KAMPANYE PENCEGAHAN PERKAWINAN ANAK: Menteri Pemberdayaan Perempuan dan Perlindungan Anak (PPPA) Yohana S Yembise (kedua kiri) 

PEMERINTAH akan mengusulkan ikhwal batas minimal usia perka-winan yang diizinkan disamakan antara laki-laki dan perempuan, yaitu 19 tahun. Hal itu sesuai dengan Undang-Undang Nomor 23 Tahun 2002 tentang Perlindungan Anak yang menyatakan usia anak ialah nol hingga 18 tahun.

Batas usia minimal perkawinan tersebut merupakan satu-satunya usul dari pemerintah terhadap perubahan Undang-Undang Nomor 1 Tahun 1974 tentang Perkawinan untuk dibahas bersama DPR-RI. Menurut Menteri Pemberdayaan Perempuan dan Perlindungan Anak (PPPA) Yohana Susana Yembise pemerintah berharap usul tersebut bisa segera disahkan DPR pada September tahun ini sebelum anggota baru DPR dilantik.

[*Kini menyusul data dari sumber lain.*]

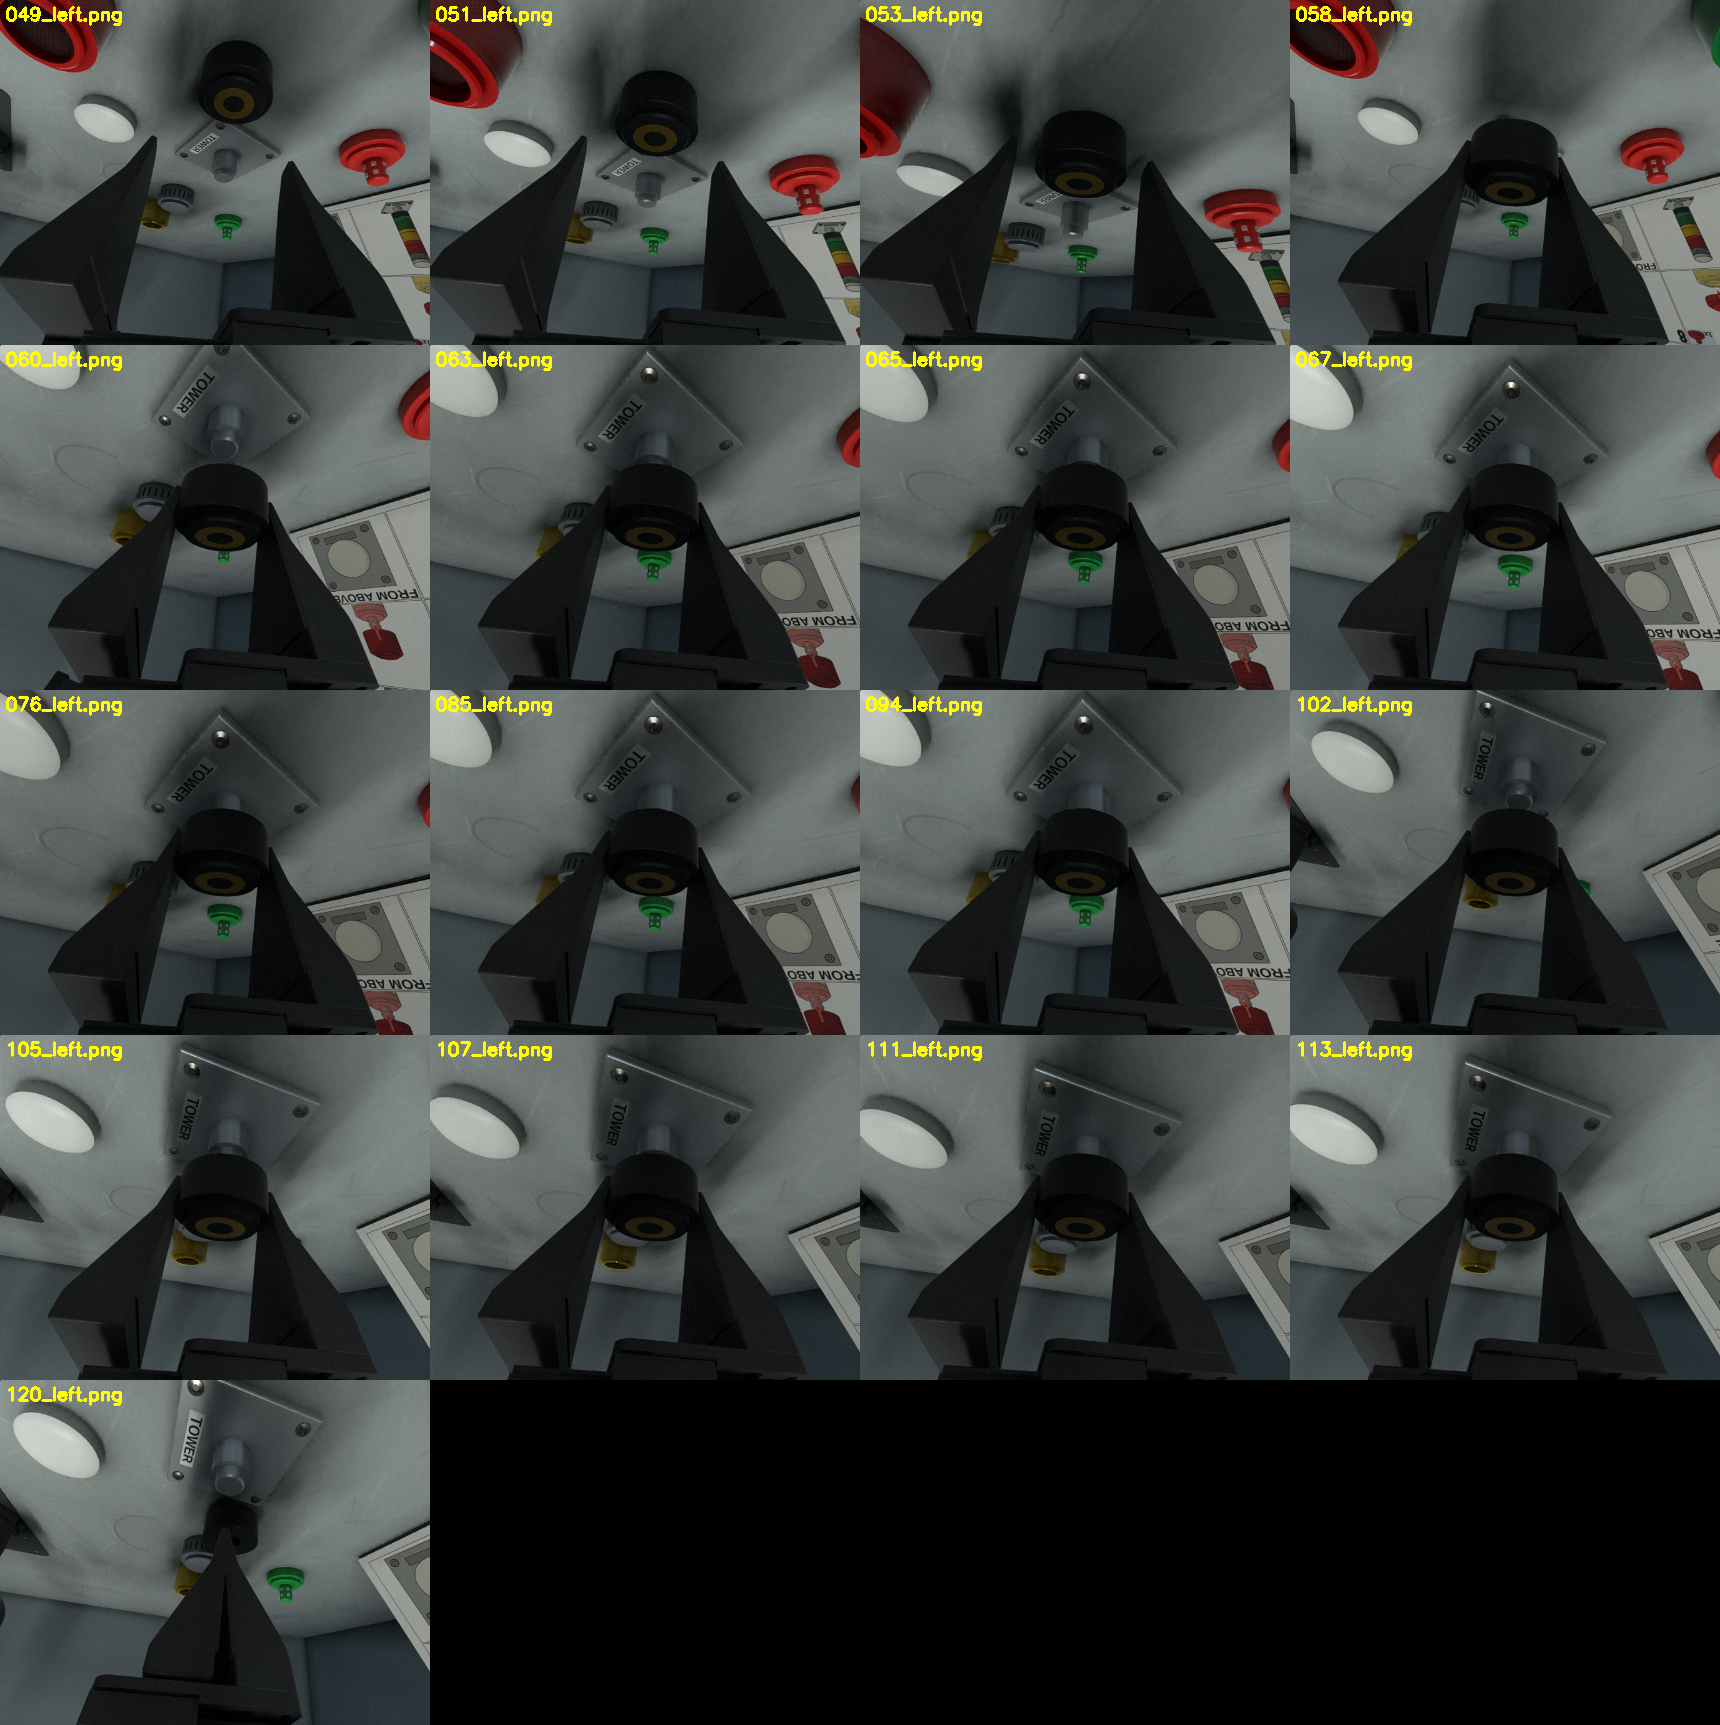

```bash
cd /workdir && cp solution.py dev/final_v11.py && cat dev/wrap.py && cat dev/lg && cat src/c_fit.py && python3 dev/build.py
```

Untuk diketahui di Undang-Undang Perkawinan Pasal 7 ayat (1) disebutkan perkawinan hanya diizinkan bila pihak laki-laki sudah mencapai usia 19 tahun dan pihak perempuan sudah mencapai usia 16 tahun. Adapun ayat (2) dan ayat (3) yang mengatur tentang pemberian dispensasi pengadilan terhadap perkawinan di bawah usia tersebut, tidak ada perubahan.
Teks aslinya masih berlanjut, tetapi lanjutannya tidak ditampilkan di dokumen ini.